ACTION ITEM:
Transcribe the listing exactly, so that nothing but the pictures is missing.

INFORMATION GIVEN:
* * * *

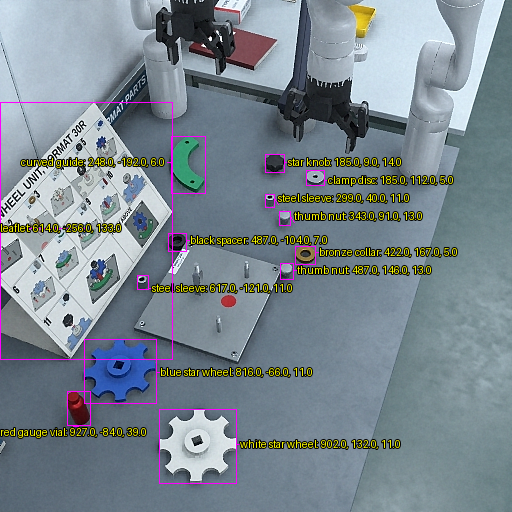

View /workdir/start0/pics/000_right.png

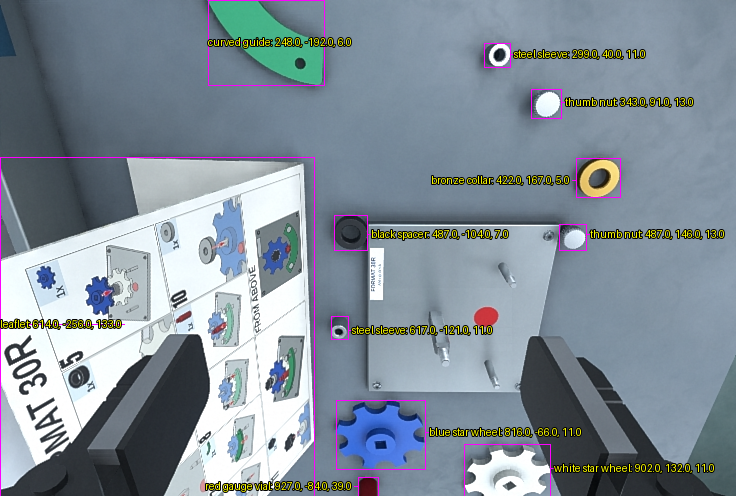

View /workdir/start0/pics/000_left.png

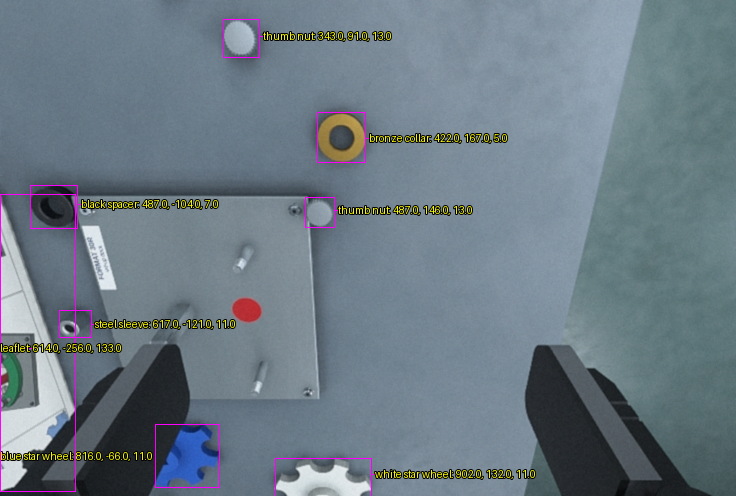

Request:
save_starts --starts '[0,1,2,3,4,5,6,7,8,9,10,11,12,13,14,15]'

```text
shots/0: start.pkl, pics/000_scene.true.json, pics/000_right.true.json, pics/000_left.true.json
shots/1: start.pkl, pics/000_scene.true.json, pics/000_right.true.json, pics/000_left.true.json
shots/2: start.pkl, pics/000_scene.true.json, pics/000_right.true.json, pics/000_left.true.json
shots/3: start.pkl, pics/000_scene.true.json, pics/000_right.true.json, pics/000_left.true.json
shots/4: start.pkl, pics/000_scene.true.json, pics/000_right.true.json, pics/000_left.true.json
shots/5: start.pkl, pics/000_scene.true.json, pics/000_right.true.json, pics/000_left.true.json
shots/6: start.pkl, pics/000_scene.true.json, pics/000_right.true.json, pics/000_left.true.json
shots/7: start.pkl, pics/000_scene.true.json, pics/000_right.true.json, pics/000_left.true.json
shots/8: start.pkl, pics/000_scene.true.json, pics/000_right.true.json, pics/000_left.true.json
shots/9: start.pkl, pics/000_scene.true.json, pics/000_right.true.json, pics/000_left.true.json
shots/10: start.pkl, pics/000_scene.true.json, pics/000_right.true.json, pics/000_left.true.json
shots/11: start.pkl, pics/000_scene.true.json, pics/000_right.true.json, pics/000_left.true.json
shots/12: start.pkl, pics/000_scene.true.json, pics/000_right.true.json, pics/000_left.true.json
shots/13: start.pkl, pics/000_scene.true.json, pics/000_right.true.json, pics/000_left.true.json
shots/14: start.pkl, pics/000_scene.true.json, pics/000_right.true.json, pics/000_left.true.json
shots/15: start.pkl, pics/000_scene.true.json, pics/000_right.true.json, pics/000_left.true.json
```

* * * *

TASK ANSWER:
View /workdir/start0/pics/000_right.png


View /workdir/start0/pics/000_left.png


Request:
save_starts --starts '[0,1,2,3,4,5,6,7,8,9,10,11,12,13,14,15]'

```text
shots/0: start.pkl, pics/000_scene.true.json, pics/000_right.true.json, pics/000_left.true.json
shots/1: start.pkl, pics/000_scene.true.json, pics/000_right.true.json, pics/000_left.true.json
shots/2: start.pkl, pics/000_scene.true.json, pics/000_right.true.json, pics/000_left.true.json
shots/3: start.pkl, pics/000_scene.true.json, pics/000_right.true.json, pics/000_left.true.json
shots/4: start.pkl, pics/000_scene.true.json, pics/000_right.true.json, pics/000_left.true.json
shots/5: start.pkl, pics/000_scene.true.json, pics/000_right.true.json, pics/000_left.true.json
shots/6: start.pkl, pics/000_scene.true.json, pics/000_right.true.json, pics/000_left.true.json
shots/7: start.pkl, pics/000_scene.true.json, pics/000_right.true.json, pics/000_left.true.json
shots/8: start.pkl, pics/000_scene.true.json, pics/000_right.true.json, pics/000_left.true.json
shots/9: start.pkl, pics/000_scene.true.json, pics/000_right.true.json, pics/000_left.true.json
shots/10: start.pkl, pics/000_scene.true.json, pics/000_right.true.json, pics/000_left.true.json
shots/11: start.pkl, pics/000_scene.true.json, pics/000_right.true.json, pics/000_left.true.json
shots/12: start.pkl, pics/000_scene.true.json, pics/000_right.true.json, pics/000_left.true.json
shots/13: start.pkl, pics/000_scene.true.json, pics/000_right.true.json, pics/000_left.true.json
shots/14: start.pkl, pics/000_scene.true.json, pics/000_right.true.json, pics/000_left.true.json
shots/15: start.pkl, pics/000_scene.true.json, pics/000_right.true.json, pics/000_left.true.json
```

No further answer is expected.